Nato sieht schwere Bedrohung der Sicherheit – Polen besorgt

Brüssel · Die russischen Militäraktionen auf der Krim verunsichern auch Polen. Das Nachbarland der Ukraine hat die Nato um Beistand ersucht. Heute werden die Botschafter der Nato-Staaten mit dem Nato-Botschafter Russlands über die Lage sprechen.

Es ist der Bündnisfall, dessen Ausrufung die Nato selbst wohl gerne so lange wie möglich hinauszögern will. Zum ersten Mal in der Geschichte der Allianz hat mit Polen ein Mitgliedsland um Beistand nach Artikel 4 der Nato-Charta ersucht. Der Artikel tritt in Kraft, wenn ein Mitglied um die Unversehrtheit des eigenen Territoriums fürchtet, sich in seiner politische Unabhängigkeit oder Sicherheit bedroht sieht. Polen grenzt unmittelbar an den Unruhe-Herd Ukraine.

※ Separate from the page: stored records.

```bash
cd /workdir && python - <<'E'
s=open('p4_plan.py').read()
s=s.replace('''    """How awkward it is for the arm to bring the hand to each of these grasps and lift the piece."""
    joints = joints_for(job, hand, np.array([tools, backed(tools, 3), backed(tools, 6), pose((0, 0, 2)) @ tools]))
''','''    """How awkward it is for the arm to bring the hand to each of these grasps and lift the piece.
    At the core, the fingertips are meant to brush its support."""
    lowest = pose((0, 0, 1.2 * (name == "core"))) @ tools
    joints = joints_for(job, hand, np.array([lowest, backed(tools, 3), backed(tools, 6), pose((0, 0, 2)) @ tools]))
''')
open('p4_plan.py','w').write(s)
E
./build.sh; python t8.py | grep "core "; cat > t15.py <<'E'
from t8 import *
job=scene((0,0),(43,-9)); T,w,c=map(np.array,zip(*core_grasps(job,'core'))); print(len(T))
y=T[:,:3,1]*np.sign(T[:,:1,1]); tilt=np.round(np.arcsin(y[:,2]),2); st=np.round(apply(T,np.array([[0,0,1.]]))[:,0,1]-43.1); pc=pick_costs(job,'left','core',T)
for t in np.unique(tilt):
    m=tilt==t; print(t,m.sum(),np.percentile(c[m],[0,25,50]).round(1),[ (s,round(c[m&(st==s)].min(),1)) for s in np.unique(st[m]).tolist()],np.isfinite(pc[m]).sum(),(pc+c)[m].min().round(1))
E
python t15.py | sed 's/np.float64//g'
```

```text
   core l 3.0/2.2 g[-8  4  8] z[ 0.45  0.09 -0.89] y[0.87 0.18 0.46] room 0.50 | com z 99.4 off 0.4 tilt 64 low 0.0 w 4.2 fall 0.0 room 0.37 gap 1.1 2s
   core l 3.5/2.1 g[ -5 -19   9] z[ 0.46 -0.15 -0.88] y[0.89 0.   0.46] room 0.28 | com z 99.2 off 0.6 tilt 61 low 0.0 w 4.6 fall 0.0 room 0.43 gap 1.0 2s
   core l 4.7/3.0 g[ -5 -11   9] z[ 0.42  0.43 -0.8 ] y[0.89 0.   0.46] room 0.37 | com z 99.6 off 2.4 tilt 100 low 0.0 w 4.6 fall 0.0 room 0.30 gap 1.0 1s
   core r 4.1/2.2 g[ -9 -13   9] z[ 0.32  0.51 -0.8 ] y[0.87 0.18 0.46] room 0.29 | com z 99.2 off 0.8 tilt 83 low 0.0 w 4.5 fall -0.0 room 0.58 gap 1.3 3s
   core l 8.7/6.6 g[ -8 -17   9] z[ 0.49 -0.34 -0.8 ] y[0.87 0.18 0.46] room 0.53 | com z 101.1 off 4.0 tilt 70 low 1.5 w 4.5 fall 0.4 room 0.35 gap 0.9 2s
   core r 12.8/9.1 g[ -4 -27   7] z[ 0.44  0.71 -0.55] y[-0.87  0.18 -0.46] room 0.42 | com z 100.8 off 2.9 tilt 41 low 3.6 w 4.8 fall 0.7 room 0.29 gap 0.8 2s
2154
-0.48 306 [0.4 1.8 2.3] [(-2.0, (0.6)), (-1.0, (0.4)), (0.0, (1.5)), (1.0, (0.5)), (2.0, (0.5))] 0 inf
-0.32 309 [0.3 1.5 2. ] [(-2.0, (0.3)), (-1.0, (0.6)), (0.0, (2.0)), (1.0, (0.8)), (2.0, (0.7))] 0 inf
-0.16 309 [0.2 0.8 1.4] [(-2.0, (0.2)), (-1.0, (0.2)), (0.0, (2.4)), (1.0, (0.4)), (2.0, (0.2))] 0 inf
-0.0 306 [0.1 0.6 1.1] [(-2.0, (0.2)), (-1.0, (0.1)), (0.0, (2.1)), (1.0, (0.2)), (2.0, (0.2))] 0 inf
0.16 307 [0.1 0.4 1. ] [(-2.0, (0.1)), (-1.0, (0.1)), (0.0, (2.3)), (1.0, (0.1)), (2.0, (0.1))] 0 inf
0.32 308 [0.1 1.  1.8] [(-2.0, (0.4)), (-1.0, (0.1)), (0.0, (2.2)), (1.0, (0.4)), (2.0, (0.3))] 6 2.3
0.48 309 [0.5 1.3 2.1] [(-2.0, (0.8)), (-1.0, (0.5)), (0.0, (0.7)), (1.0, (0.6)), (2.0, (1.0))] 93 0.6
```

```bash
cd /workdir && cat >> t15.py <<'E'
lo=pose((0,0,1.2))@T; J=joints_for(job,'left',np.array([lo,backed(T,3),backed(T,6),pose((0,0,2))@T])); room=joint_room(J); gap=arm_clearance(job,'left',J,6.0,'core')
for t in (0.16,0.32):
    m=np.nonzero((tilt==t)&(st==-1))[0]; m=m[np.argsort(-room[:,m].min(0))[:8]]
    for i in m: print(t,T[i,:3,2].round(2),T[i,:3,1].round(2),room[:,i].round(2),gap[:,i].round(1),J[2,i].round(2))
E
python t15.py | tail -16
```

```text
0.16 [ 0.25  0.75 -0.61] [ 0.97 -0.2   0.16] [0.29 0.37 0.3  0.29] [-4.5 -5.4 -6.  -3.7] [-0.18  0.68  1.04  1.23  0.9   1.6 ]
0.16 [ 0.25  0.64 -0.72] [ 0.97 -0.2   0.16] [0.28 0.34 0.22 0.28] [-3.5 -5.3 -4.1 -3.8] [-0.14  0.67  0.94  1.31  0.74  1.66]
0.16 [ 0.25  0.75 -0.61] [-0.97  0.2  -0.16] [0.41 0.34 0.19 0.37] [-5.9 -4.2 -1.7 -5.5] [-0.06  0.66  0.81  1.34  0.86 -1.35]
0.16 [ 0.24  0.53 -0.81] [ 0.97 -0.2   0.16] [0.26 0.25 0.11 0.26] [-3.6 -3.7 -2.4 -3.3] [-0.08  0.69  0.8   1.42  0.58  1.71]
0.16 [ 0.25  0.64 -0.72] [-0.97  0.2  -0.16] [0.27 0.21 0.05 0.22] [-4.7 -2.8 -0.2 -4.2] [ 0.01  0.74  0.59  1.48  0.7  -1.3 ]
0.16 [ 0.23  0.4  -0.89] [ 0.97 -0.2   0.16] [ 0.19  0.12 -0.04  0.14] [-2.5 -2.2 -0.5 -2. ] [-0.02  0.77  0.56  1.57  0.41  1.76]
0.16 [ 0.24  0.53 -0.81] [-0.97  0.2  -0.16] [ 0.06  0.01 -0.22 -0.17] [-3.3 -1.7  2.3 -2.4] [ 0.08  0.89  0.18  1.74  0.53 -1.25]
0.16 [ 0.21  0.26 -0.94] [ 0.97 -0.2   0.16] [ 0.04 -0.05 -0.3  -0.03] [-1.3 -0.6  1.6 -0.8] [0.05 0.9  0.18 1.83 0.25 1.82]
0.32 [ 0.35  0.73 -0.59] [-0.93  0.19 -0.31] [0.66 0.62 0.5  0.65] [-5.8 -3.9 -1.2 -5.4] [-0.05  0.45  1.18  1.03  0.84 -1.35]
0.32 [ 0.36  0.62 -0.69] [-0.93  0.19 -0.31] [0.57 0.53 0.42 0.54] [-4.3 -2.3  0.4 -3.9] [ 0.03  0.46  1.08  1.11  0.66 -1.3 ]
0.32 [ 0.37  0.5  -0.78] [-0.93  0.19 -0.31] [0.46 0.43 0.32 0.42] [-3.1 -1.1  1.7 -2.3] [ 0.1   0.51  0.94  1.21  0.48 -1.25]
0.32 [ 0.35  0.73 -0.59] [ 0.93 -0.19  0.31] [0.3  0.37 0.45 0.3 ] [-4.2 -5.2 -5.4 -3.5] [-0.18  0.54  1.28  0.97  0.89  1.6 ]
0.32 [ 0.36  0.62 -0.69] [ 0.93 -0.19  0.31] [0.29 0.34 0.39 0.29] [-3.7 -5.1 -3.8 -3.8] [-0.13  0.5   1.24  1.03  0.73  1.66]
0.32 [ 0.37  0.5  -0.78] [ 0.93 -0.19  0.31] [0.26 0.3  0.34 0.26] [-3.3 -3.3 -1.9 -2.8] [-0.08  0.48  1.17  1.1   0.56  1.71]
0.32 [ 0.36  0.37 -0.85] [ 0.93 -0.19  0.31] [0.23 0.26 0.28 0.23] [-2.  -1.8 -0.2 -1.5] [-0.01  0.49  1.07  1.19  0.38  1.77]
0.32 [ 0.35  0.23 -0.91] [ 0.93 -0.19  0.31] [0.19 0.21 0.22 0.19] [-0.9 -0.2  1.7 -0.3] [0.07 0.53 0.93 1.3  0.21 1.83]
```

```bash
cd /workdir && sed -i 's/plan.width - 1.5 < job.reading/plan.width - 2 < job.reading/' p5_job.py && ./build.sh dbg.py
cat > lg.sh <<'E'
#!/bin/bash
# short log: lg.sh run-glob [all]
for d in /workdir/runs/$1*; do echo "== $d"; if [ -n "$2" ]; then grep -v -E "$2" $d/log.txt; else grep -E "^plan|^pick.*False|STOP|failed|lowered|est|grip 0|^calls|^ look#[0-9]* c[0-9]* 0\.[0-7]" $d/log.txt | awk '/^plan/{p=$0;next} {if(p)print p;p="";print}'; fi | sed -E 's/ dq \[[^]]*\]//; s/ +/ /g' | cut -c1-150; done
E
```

Nach stundenlangen Beratungen verständigten sich die 28 Mitglieder der Allianz gestern Abend dennoch eher auf eine Einschätzung der Bedrohungslage denn eine klare Antwort. Die russischen Militäraktionen haben "ernste Auswirkungen auf die Sicherheit und die Stabilität des euro-atlantischen Gebietes", heißt es in einer Erklärung, die die Botschafter verabschiedeten. "Die Verbündeten stehen in dieser schweren Krise im Geiste starker Solidarität zusammen." Noch während der Beratungen platzte die vielleicht wichtigste Nachricht des Tages in die Runde: Heute will Moskaus Vertreter bei der Allianz, Alexander Gruschko, im Rahmen des Nato-Russland-Rates den westlichen Vertretern Rede und Antwort stehen. "Wir brauchen das Bündnis auch als Gesprächsforum", sagte ein hoher Diplomat gegenüber unserer Zeitung. "Jeder Gesprächsfaden sollte jetzt genutzt werden, wenn er zur Klärung und zur Deeskalation beitragen kann."

Ein formeller Beschluss, der nur in militärischen Schutzmaßnahmen für die Grenz-Nachbarn Kiews bestehen könnte, wäre in der jetzigen Situation wohl eher ein Beitrag zur Verschärfung der Lage gewesen. Das weiß man auch in Brüssel. "Bisher konnten wir uns auf Appelle und Verurteilungen beschränken", betonte ein Bündnis-Vertreter. "Der Griff zum Artikel 4 hat eine andere Qualität." Dennoch habe man deutlich machen wollen, dass die Nato das Verhalten Moskaus als "Sicherheitsrisiko" einstufe.

Eine Vorleistung hat das Bündnis erbracht, um Moskau nicht zusätzlich zu reizen. Erst vor wenigen Tagen verzichtete es darauf, eine erneute Garantie-Erklärung für die Ukraine abzugeben, die man 2009 schon einmal als Vollmitglied aufnehmen woll te.